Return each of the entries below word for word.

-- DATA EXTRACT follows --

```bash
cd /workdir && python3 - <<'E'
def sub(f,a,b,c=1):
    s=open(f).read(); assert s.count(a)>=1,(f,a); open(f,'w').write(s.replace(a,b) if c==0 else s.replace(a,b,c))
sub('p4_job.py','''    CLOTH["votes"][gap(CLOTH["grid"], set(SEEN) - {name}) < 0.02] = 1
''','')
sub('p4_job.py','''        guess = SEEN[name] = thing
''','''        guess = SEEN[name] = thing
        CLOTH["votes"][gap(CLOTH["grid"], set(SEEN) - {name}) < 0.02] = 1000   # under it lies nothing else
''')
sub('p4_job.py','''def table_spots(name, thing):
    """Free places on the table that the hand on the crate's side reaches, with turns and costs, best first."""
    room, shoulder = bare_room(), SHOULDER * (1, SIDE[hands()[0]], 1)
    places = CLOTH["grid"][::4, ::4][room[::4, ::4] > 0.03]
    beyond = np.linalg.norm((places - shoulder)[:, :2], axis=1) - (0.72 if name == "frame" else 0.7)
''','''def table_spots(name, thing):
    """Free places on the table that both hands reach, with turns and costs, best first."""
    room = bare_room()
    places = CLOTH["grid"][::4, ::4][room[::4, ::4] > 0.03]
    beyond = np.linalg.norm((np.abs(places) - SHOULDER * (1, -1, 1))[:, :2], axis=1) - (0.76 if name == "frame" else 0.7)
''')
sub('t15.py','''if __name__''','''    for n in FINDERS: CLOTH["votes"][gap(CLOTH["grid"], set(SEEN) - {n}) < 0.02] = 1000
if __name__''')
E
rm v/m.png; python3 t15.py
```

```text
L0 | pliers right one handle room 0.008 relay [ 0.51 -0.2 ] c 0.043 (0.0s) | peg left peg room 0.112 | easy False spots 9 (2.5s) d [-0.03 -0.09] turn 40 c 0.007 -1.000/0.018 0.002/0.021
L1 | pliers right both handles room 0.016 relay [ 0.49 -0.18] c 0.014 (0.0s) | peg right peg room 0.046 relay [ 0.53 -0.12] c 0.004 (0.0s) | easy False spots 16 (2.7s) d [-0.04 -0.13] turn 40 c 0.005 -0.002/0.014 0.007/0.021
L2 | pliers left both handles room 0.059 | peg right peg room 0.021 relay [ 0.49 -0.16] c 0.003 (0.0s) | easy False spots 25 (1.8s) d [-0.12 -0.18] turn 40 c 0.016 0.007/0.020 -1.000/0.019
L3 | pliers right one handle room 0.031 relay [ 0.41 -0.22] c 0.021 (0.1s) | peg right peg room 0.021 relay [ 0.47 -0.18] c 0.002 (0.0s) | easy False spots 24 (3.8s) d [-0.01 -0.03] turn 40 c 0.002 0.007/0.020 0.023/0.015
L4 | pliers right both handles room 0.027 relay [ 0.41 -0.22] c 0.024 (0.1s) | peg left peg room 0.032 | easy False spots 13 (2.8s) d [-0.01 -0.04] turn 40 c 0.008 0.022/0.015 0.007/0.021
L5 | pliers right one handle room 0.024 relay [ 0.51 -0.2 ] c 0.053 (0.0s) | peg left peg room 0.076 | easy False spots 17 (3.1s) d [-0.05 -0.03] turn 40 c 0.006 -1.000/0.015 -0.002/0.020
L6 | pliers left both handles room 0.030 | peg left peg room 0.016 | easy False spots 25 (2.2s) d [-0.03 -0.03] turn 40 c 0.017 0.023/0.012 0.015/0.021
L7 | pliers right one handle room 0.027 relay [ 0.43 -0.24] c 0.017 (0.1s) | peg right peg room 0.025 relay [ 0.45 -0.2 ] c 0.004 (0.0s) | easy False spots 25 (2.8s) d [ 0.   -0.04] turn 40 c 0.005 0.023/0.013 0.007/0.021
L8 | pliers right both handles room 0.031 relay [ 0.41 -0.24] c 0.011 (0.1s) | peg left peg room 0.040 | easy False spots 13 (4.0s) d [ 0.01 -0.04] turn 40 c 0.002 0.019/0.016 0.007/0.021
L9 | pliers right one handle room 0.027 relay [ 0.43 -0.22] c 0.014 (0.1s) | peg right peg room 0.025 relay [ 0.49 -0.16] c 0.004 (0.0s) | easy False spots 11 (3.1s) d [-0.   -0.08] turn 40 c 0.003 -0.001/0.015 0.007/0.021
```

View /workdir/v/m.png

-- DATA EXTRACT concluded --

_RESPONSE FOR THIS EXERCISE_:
```bash
cd /workdir && python3 - <<'E'
def sub(f,a,b,c=1):
    s=open(f).read(); assert s.count(a)>=1,(f,a); open(f,'w').write(s.replace(a,b) if c==0 else s.replace(a,b,c))
sub('p4_job.py','''    CLOTH["votes"][gap(CLOTH["grid"], set(SEEN) - {name}) < 0.02] = 1
''','')
sub('p4_job.py','''        guess = SEEN[name] = thing
''','''        guess = SEEN[name] = thing
        CLOTH["votes"][gap(CLOTH["grid"], set(SEEN) - {name}) < 0.02] = 1000   # under it lies nothing else
''')
sub('p4_job.py','''def table_spots(name, thing):
    """Free places on the table that the hand on the crate's side reaches, with turns and costs, best first."""
    room, shoulder = bare_room(), SHOULDER * (1, SIDE[hands()[0]], 1)
    places = CLOTH["grid"][::4, ::4][room[::4, ::4] > 0.03]
    beyond = np.linalg.norm((places - shoulder)[:, :2], axis=1) - (0.72 if name == "frame" else 0.7)
''','''def table_spots(name, thing):
    """Free places on the table that both hands reach, with turns and costs, best first."""
    room = bare_room()
    places = CLOTH["grid"][::4, ::4][room[::4, ::4] > 0.03]
    beyond = np.linalg.norm((np.abs(places) - SHOULDER * (1, -1, 1))[:, :2], axis=1) - (0.76 if name == "frame" else 0.7)
''')
sub('t15.py','''if __name__''','''    for n in FINDERS: CLOTH["votes"][gap(CLOTH["grid"], set(SEEN) - {n}) < 0.02] = 1000
if __name__''')
E
rm v/m.png; python3 t15.py
```

```text
L0 | pliers right one handle room 0.008 relay [ 0.51 -0.2 ] c 0.043 (0.0s) | peg left peg room 0.112 | easy False spots 9 (2.5s) d [-0.03 -0.09] turn 40 c 0.007 -1.000/0.018 0.002/0.021
L1 | pliers right both handles room 0.016 relay [ 0.49 -0.18] c 0.014 (0.0s) | peg right peg room 0.046 relay [ 0.53 -0.12] c 0.004 (0.0s) | easy False spots 16 (2.7s) d [-0.04 -0.13] turn 40 c 0.005 -0.002/0.014 0.007/0.021
L2 | pliers left both handles room 0.059 | peg right peg room 0.021 relay [ 0.49 -0.16] c 0.003 (0.0s) | easy False spots 25 (1.8s) d [-0.12 -0.18] turn 40 c 0.016 0.007/0.020 -1.000/0.019
L3 | pliers right one handle room 0.031 relay [ 0.41 -0.22] c 0.021 (0.1s) | peg right peg room 0.021 relay [ 0.47 -0.18] c 0.002 (0.0s) | easy False spots 24 (3.8s) d [-0.01 -0.03] turn 40 c 0.002 0.007/0.020 0.023/0.015
L4 | pliers right both handles room 0.027 relay [ 0.41 -0.22] c 0.024 (0.1s) | peg left peg room 0.032 | easy False spots 13 (2.8s) d [-0.01 -0.04] turn 40 c 0.008 0.022/0.015 0.007/0.021
L5 | pliers right one handle room 0.024 relay [ 0.51 -0.2 ] c 0.053 (0.0s) | peg left peg room 0.076 | easy False spots 17 (3.1s) d [-0.05 -0.03] turn 40 c 0.006 -1.000/0.015 -0.002/0.020
L6 | pliers left both handles room 0.030 | peg left peg room 0.016 | easy False spots 25 (2.2s) d [-0.03 -0.03] turn 40 c 0.017 0.023/0.012 0.015/0.021
L7 | pliers right one handle room 0.027 relay [ 0.43 -0.24] c 0.017 (0.1s) | peg right peg room 0.025 relay [ 0.45 -0.2 ] c 0.004 (0.0s) | easy False spots 25 (2.8s) d [ 0.   -0.04] turn 40 c 0.005 0.023/0.013 0.007/0.021
L8 | pliers right both handles room 0.031 relay [ 0.41 -0.24] c 0.011 (0.1s) | peg left peg room 0.040 | easy False spots 13 (4.0s) d [ 0.01 -0.04] turn 40 c 0.002 0.019/0.016 0.007/0.021
L9 | pliers right one handle room 0.027 relay [ 0.43 -0.22] c 0.014 (0.1s) | peg right peg room 0.025 relay [ 0.49 -0.16] c 0.004 (0.0s) | easy False spots 11 (3.1s) d [-0.   -0.08] turn 40 c 0.003 -0.001/0.015 0.007/0.021
```

View /workdir/v/m.png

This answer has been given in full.